Uma figura ímpar, meu irmão, Toninho Dantas
Final da década de 80. Lá vou eu, ainda adolescente, ensaiar de madrugada no Teatro Municipal de Santos uma revista musical – Revista do Henfil – que, na época, não entendia muito o que significava. Mas o que valia era o encontro com aquele grupo de atores, orquestrado por uma figura engraçada, divertida e muito coerente no que pretendia – ajudar a fundar o GAPA (Grupo de Apoio à Prevenção à AIDS) em Santos. E na frente dizia: “Mostrem-se… mais galhardia… mais brilho, a plateia é de vocês…”, então deixei-me conduzir pelo que me foi solicitado e cantei:
“Henfil vai bem, e muito bem
Está vivo morando em São Paulo
Sub morar em inglês
Ele não fale francês
Mas viveu sempre em português”
Anos depois, encontrei novamente com esta mesma figura a frente do FESTA – Festival Santista de Teatro Amador, em uma reunião na Cadeia Velha falando sobre as dificuldades da realização naquele ano. Então foi quando me pronunciei e o questionei sobre o seu papel de diretor. Ele me olhou com fúria e mais tarde disse: “ …naquele dia queria te fuzilar…Como um rapazinho tinha a petulância de me desafiar, quem é ele…”, foi aí que tivemos o primeiro e verdadeiro encontro.
Audaz que era em suas ações, chamou-me para produzir com ele o Festival de Teatro, como forma de perceber do que eu era capaz. Aí o desafio voltou-se para mim.
Esse era o jeito de entendê-lo, jogar com as emoções, agir, entregar-se ao que se queria, sonhar para realizar e viver intensamente sob a dúvida.

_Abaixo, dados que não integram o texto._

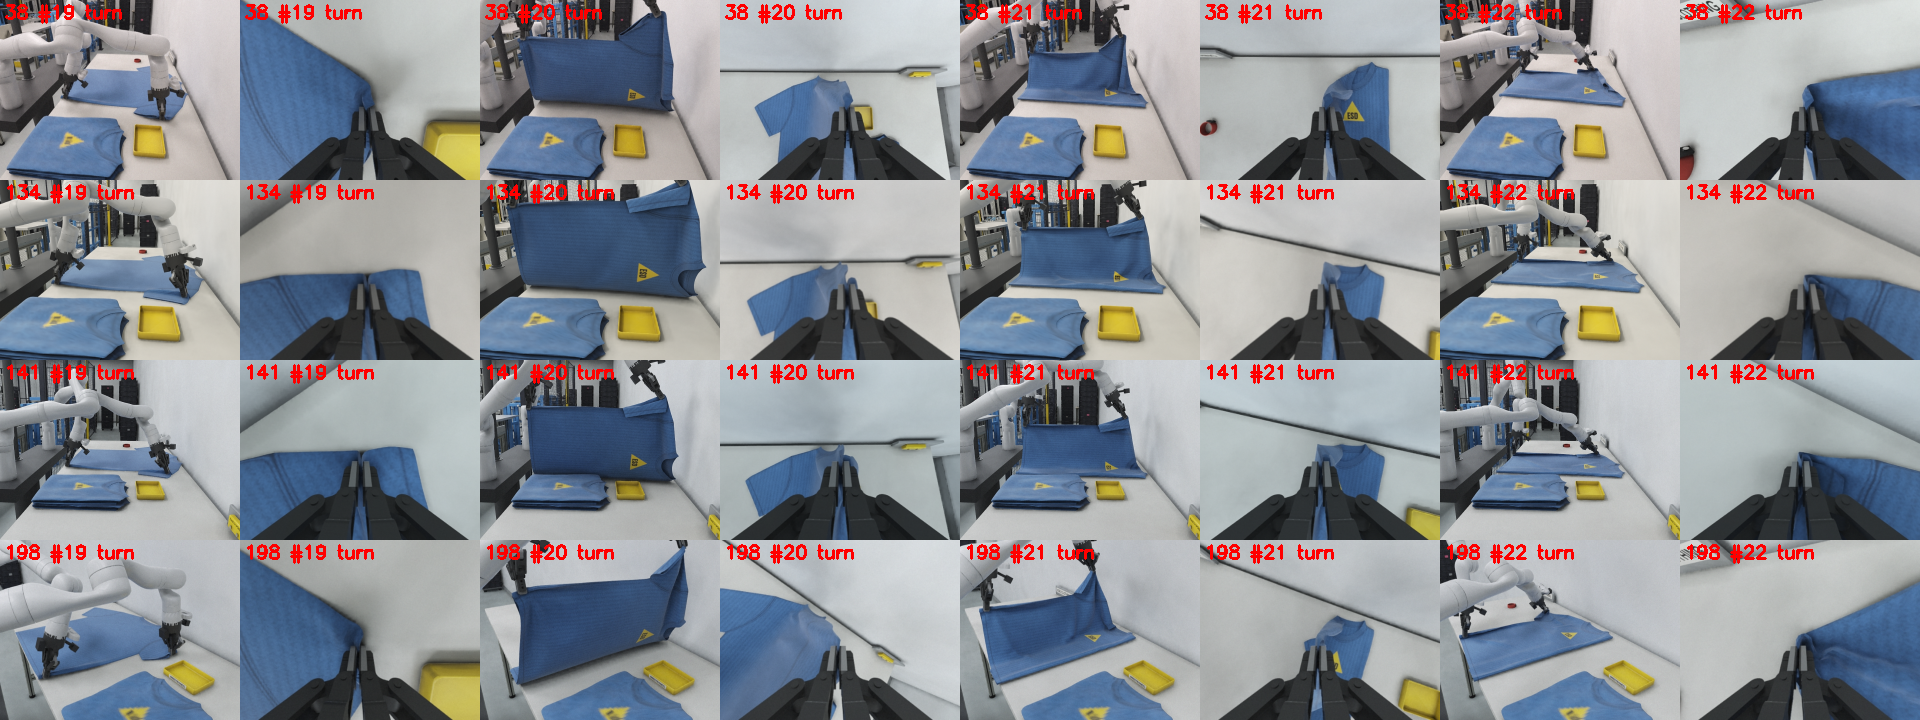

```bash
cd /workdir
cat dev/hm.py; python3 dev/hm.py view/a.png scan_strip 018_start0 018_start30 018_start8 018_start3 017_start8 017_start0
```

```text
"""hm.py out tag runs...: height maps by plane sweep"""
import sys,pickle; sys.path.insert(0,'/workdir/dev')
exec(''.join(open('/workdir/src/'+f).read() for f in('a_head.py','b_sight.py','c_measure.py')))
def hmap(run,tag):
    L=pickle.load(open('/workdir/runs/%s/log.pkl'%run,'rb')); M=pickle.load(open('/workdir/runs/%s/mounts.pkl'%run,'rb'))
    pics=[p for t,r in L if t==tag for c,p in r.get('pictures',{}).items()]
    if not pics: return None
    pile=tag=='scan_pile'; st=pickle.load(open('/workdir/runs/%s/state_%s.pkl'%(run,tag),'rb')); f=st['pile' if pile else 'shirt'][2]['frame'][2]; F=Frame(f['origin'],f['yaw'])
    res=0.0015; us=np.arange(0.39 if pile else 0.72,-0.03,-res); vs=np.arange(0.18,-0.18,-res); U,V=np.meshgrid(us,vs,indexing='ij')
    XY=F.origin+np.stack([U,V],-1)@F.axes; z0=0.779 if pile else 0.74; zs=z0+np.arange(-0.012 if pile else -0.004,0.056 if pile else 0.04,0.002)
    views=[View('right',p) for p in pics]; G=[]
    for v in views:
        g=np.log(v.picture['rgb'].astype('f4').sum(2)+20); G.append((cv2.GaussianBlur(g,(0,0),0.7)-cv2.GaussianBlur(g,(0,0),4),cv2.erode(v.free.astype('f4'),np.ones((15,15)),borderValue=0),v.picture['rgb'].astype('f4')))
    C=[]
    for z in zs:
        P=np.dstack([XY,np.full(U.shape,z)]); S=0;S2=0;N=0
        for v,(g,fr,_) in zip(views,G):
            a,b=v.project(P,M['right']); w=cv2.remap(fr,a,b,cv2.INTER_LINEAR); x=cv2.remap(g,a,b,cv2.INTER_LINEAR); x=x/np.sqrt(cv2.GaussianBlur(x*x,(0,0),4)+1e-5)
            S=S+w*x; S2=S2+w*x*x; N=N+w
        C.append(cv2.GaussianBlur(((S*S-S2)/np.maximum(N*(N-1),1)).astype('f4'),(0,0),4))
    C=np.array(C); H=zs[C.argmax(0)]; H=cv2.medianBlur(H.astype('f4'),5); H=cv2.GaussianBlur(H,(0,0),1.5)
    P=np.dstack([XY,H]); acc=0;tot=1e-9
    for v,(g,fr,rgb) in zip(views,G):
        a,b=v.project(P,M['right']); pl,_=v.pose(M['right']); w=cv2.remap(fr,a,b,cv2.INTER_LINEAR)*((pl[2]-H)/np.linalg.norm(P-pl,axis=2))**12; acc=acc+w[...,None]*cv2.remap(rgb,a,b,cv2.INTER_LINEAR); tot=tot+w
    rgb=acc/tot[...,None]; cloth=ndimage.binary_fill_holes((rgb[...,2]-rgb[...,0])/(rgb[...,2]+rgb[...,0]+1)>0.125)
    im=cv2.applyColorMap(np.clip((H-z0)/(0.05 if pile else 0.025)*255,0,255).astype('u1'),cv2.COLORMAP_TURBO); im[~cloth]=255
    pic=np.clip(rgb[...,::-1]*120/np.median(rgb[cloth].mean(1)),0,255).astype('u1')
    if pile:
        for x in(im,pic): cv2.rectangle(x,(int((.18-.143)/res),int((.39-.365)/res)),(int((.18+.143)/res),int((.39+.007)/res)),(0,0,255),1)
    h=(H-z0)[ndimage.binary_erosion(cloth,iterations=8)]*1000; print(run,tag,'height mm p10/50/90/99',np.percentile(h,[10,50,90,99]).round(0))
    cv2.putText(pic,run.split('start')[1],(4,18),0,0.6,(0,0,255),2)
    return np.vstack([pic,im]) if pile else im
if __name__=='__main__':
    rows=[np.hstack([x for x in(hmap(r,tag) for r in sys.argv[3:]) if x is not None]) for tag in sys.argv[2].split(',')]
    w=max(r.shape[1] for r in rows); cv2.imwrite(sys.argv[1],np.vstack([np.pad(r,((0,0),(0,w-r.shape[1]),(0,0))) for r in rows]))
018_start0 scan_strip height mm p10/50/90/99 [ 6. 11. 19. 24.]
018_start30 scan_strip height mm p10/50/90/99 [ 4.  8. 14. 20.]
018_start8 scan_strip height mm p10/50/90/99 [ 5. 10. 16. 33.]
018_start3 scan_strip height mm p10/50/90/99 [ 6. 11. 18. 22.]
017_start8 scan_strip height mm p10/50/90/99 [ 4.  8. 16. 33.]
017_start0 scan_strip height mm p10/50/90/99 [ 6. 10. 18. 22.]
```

Fomos chamados para trabalhar juntos na Oficina Pagu, o que nos aproximou mais ainda, e daí, com o descontentamento junto ao FESTA, decidiu-se retirar da direção. Ficou sem chão. Parecia um menino que perdeu seu brinquedo na noite de Natal e não sabia o que fazer para preencher aquele vazio que estava no peito. Por vezes, investia em algum projeto na Pagu, mas não era o suficiente. Foi então que surgiu a oportunidade de realizar um outro festival de teatro.
Era estadual. Ele se animou novamente e, no final do evento, vieram a Bete Mendes (atriz) e o Torero (diretor e escritor) cientes do que havia acontecido e comentaram: “Porque vocês não fazem um festival de cinema na cidade? Nós abrimos o caminho”.
Meu Deus! Um desafio! Era tudo que ele queria, então agarrou com toda a força a oportunidade lançada e olhou ao lado: eu ali parado. “E aí, vamos encarar? Topas?”, disse.
A cena se repete. E, no pulso do momento, como no jogo da vida, nossa prontidão deve ser eficaz e decisiva, então topei sem pestanejar. Surge o filho Curta Santos, e a nossa amizade torna-se irmandade.
O que dizer sobre um amigo que virou um irmão mais velho?
Meu…
Sabe-se lá os quantos momentos incríveis e de brigas tivemos. Via-o como profissional e como ser humano que era. Aprendi muito. Tinha orgulho dele, vibrava com suas conquistas como homem de cultura. Admirava-o e sobretudo tinha respeito.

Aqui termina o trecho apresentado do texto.